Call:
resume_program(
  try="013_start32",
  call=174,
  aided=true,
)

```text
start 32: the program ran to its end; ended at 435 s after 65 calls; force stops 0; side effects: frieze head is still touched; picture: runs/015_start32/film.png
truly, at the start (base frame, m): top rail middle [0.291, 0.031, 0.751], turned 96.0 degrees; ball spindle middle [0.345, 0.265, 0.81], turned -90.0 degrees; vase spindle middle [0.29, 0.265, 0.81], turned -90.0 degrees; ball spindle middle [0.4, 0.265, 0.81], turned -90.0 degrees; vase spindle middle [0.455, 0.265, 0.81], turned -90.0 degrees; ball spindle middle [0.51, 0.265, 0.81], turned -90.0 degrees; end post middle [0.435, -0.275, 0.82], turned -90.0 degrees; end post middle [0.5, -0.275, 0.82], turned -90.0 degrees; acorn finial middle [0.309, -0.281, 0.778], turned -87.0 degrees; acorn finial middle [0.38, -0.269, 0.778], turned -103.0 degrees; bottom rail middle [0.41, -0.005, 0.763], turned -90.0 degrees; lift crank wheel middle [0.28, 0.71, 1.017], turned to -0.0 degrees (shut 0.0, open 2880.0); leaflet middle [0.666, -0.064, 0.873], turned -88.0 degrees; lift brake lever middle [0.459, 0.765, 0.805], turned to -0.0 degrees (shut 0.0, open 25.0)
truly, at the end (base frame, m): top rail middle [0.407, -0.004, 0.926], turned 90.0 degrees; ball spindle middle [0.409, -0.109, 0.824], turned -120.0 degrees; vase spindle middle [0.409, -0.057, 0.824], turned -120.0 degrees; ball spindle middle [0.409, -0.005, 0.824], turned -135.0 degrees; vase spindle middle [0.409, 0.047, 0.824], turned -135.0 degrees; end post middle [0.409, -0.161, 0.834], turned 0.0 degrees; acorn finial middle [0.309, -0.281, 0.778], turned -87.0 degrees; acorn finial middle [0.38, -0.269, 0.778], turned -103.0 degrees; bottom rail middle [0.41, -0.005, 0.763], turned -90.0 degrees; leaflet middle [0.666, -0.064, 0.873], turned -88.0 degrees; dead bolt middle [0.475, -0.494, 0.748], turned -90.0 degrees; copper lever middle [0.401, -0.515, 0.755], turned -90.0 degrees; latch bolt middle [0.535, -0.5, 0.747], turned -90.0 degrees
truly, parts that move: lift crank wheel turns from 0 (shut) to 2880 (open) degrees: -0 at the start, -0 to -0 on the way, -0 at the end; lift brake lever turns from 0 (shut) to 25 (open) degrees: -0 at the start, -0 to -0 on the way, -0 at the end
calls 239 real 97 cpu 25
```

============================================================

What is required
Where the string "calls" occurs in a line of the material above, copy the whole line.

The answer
start 32: the program ran to its end; ended at 435 s after 65 calls; force stops 0; side effects: frieze head is still touched; picture: runs/015_start32/film.png
calls 239 real 97 cpu 25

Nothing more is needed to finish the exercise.